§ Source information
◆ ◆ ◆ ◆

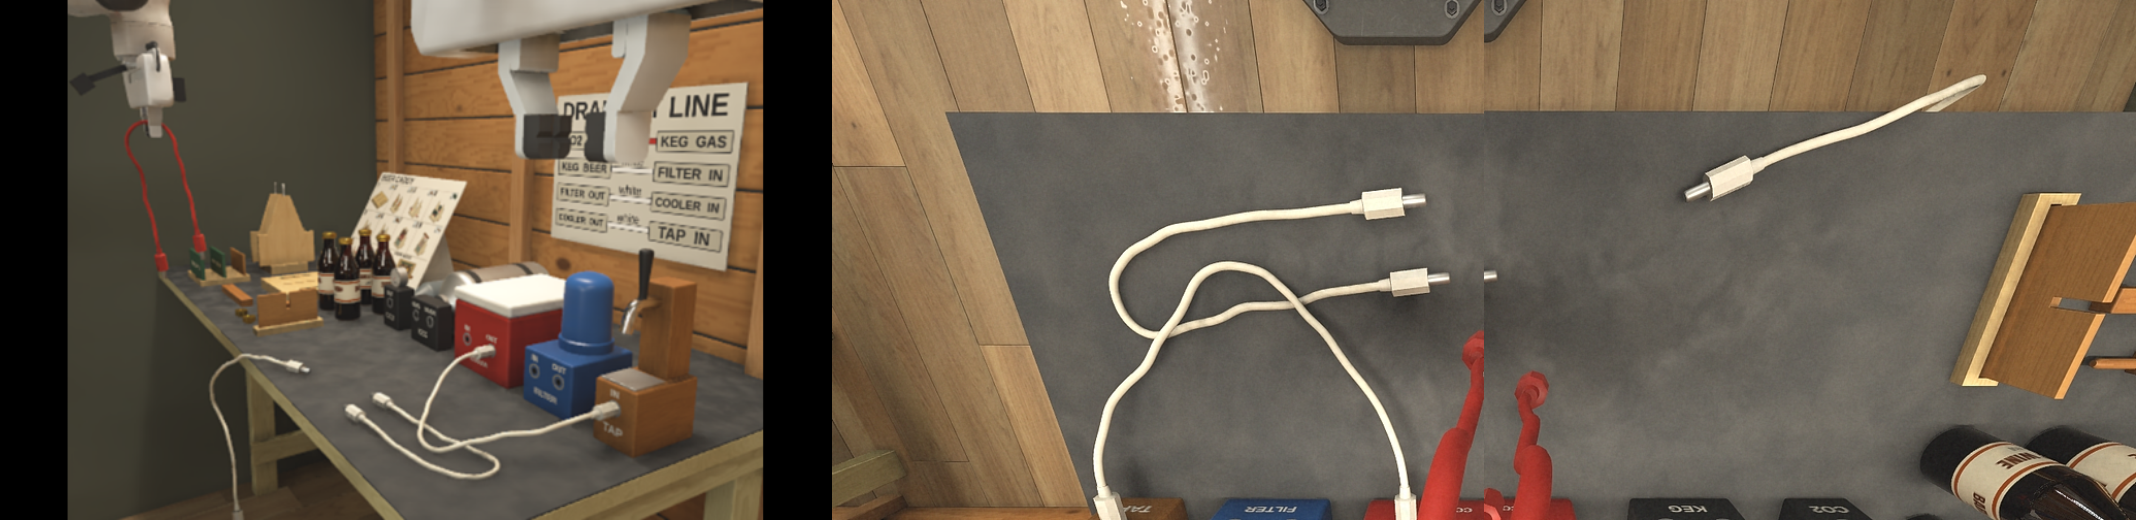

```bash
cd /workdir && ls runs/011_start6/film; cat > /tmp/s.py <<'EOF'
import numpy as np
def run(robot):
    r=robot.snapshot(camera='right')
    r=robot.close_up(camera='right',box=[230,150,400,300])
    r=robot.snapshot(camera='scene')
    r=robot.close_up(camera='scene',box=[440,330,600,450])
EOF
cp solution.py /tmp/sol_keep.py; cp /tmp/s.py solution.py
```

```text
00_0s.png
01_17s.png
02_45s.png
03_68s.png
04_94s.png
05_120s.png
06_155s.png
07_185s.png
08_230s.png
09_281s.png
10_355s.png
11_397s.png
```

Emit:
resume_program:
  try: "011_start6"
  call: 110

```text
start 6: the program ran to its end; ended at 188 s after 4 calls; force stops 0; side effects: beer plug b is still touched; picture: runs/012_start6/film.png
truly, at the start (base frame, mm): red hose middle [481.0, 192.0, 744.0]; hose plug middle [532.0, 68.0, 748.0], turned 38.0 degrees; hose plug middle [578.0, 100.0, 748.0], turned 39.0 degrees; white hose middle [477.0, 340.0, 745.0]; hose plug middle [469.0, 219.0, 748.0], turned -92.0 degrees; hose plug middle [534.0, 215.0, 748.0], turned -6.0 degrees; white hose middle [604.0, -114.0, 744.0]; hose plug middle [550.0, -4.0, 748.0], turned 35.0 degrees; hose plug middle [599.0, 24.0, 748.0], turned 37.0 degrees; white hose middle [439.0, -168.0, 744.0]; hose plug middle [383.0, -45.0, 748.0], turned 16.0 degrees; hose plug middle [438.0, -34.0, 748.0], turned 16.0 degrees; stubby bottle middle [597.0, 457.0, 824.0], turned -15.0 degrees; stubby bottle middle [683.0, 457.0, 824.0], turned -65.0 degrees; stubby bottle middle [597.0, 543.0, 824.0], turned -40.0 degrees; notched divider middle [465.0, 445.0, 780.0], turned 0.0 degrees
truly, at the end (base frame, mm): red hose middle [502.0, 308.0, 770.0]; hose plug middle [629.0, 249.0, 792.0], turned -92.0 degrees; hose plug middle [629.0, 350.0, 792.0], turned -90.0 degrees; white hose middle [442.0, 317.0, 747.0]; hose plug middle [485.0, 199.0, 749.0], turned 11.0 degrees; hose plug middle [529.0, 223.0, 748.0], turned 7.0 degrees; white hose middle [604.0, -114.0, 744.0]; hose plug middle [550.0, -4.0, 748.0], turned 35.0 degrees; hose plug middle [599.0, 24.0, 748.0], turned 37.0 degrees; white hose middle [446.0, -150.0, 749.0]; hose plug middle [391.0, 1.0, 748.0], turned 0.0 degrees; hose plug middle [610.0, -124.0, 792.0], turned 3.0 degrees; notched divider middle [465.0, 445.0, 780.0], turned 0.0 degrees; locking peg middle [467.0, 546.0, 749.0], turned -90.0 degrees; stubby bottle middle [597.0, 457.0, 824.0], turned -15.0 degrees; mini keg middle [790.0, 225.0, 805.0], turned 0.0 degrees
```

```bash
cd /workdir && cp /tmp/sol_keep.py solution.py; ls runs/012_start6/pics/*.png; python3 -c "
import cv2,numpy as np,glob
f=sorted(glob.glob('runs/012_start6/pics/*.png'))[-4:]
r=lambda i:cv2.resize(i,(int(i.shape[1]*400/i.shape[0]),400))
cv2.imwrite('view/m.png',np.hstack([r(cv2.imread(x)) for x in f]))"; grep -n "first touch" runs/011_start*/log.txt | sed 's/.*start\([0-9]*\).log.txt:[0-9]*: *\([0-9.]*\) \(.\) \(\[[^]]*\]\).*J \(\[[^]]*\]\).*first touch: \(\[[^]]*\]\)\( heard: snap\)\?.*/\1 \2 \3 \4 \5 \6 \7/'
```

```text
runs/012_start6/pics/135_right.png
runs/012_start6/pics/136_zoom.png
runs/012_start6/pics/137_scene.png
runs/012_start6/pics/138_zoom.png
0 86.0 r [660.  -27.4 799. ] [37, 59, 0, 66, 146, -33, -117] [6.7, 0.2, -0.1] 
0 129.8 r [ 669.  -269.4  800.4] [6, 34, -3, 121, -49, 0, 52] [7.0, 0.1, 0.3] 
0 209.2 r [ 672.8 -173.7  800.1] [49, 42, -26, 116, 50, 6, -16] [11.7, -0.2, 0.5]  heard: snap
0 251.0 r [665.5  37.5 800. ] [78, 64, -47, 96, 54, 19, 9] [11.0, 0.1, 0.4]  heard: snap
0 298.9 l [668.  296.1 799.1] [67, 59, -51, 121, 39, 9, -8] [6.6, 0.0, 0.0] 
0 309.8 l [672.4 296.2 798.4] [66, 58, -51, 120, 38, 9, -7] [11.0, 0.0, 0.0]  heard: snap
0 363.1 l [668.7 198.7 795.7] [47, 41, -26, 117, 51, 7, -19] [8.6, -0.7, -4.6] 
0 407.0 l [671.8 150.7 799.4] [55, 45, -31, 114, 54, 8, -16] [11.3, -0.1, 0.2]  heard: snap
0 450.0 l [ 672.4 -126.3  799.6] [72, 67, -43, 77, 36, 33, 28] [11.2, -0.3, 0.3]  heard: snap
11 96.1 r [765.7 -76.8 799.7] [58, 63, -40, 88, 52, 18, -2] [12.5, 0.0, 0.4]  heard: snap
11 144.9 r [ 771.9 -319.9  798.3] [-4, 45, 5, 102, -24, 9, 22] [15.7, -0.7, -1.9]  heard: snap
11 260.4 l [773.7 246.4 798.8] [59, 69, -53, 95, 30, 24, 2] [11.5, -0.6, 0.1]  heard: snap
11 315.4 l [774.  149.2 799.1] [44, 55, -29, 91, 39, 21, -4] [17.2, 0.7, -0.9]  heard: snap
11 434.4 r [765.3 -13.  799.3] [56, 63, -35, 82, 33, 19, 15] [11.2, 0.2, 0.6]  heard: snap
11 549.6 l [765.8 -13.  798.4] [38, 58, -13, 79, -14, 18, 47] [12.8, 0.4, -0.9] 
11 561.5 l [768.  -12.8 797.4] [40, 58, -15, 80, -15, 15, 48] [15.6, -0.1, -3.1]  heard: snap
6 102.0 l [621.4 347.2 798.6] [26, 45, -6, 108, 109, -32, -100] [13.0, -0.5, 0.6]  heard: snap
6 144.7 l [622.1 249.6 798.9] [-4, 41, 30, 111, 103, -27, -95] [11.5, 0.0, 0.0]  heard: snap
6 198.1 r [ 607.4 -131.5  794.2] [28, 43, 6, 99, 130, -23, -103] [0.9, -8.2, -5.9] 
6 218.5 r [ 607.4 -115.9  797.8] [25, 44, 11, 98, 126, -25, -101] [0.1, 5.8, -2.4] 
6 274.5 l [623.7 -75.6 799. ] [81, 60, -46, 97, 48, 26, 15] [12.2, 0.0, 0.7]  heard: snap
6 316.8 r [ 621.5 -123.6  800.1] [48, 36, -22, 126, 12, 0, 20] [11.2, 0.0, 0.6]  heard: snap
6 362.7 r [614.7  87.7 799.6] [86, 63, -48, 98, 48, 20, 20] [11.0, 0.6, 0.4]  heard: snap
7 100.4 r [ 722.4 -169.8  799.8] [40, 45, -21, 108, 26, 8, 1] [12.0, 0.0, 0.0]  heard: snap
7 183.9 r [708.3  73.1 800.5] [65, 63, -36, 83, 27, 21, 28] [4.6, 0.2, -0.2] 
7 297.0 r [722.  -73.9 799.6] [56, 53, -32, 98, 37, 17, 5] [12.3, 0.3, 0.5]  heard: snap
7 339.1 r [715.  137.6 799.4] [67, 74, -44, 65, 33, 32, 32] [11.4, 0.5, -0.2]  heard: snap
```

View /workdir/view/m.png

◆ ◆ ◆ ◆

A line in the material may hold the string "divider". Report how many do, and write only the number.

2